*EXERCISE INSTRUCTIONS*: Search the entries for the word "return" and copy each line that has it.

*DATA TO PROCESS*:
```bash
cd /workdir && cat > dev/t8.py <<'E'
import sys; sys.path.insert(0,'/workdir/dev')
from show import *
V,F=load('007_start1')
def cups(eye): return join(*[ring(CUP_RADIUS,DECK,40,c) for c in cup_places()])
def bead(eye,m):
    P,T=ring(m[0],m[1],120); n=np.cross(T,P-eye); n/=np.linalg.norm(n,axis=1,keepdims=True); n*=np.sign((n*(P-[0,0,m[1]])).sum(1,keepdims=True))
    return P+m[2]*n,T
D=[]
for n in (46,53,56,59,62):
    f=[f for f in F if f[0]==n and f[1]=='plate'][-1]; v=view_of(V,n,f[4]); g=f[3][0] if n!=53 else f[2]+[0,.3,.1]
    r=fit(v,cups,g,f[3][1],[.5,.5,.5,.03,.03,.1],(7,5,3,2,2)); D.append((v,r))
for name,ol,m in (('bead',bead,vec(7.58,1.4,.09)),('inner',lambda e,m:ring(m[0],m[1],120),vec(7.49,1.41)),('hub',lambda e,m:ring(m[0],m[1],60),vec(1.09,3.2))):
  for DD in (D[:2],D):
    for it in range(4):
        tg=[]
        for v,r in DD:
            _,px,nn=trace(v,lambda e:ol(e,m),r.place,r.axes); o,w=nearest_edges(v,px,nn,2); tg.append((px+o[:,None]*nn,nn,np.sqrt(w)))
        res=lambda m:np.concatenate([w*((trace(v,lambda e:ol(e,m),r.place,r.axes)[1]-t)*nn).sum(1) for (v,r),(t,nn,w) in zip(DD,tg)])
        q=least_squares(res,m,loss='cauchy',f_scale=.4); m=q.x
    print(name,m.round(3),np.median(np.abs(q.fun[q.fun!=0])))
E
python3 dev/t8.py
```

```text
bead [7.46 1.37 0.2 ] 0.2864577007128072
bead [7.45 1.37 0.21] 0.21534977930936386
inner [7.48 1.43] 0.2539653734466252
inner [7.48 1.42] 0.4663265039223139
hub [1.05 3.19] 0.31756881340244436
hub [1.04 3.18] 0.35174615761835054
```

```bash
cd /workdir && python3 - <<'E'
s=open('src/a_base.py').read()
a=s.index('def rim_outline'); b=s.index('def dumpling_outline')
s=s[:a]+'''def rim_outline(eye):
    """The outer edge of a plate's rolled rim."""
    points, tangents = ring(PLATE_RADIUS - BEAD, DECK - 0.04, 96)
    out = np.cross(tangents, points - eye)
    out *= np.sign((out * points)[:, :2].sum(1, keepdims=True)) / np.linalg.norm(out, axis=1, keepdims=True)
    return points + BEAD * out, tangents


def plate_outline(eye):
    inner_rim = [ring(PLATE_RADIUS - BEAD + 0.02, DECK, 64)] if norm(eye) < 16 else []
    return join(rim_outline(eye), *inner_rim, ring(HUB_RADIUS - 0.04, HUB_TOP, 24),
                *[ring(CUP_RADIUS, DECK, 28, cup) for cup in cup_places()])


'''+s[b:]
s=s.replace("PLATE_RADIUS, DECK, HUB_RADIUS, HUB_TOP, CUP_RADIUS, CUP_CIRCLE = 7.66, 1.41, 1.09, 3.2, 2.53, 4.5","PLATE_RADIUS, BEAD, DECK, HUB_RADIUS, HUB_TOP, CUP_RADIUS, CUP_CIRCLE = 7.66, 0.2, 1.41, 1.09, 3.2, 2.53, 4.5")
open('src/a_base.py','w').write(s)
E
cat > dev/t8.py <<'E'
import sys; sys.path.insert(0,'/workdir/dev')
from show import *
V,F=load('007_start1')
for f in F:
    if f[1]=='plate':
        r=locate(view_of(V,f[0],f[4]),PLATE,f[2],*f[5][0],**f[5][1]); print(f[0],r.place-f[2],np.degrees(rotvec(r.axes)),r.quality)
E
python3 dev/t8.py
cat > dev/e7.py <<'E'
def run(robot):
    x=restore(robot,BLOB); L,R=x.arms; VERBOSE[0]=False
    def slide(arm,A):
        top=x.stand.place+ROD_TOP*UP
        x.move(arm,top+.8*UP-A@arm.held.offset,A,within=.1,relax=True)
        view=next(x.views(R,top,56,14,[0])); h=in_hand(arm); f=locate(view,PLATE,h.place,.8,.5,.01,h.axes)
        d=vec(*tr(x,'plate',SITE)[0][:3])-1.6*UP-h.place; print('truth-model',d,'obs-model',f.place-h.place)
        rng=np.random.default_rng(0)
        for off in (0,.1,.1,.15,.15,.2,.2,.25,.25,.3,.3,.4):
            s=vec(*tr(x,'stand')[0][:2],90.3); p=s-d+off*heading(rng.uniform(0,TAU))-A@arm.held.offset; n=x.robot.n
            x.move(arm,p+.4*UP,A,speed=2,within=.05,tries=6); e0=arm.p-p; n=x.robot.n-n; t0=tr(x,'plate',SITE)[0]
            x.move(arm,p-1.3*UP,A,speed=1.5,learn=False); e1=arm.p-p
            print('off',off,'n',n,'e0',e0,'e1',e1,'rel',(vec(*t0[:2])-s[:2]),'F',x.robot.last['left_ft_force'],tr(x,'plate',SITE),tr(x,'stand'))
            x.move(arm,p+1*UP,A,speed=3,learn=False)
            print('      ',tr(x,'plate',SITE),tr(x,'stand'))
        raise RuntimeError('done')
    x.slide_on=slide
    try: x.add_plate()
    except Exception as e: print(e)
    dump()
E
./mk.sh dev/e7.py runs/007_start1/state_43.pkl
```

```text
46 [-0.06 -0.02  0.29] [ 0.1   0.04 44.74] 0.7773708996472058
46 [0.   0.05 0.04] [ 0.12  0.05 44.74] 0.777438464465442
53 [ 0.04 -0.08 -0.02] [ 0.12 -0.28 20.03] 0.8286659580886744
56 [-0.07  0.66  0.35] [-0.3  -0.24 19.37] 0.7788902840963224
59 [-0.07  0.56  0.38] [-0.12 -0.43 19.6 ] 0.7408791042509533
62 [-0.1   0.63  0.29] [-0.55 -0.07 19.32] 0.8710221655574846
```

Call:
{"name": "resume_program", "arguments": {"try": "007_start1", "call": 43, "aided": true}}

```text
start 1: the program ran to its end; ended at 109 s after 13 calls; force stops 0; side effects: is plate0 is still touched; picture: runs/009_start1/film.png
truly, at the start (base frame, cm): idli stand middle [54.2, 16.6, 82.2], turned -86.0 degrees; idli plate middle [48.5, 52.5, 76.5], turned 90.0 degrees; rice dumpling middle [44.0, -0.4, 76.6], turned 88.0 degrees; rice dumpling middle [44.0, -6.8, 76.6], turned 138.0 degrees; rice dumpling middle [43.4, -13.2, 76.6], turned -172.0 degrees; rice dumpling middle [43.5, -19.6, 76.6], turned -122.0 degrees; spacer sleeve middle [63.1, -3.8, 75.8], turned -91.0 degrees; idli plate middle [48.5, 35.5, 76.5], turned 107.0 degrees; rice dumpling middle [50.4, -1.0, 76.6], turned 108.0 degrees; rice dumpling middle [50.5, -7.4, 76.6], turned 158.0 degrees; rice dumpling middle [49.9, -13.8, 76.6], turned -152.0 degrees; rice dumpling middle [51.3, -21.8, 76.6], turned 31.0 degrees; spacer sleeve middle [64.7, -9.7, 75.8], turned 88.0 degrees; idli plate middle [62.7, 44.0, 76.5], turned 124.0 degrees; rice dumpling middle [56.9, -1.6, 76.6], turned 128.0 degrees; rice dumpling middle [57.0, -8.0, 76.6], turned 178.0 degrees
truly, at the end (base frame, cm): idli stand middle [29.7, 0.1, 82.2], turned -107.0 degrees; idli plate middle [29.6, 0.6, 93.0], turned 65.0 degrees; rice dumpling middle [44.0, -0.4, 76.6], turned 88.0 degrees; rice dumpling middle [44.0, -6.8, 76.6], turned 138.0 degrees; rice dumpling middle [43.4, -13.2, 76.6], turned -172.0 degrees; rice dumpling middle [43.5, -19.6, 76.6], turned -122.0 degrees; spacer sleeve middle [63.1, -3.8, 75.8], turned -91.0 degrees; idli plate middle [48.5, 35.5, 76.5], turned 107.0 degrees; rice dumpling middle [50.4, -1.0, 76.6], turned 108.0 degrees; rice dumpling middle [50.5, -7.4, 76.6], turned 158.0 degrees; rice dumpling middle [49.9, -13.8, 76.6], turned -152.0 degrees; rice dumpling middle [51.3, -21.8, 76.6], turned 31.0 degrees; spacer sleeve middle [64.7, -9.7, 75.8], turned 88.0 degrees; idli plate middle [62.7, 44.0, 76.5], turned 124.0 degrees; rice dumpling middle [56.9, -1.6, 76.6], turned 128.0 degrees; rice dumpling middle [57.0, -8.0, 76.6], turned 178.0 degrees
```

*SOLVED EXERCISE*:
def cups(eye): return join(*[ring(CUP_RADIUS,DECK,40,c) for c in cup_places()])
    return P+m[2]*n,T
    return points + BEAD * out, tangents
    return join(rim_outline(eye), *inner_rim, ring(HUB_RADIUS - 0.04, HUB_TOP, 24),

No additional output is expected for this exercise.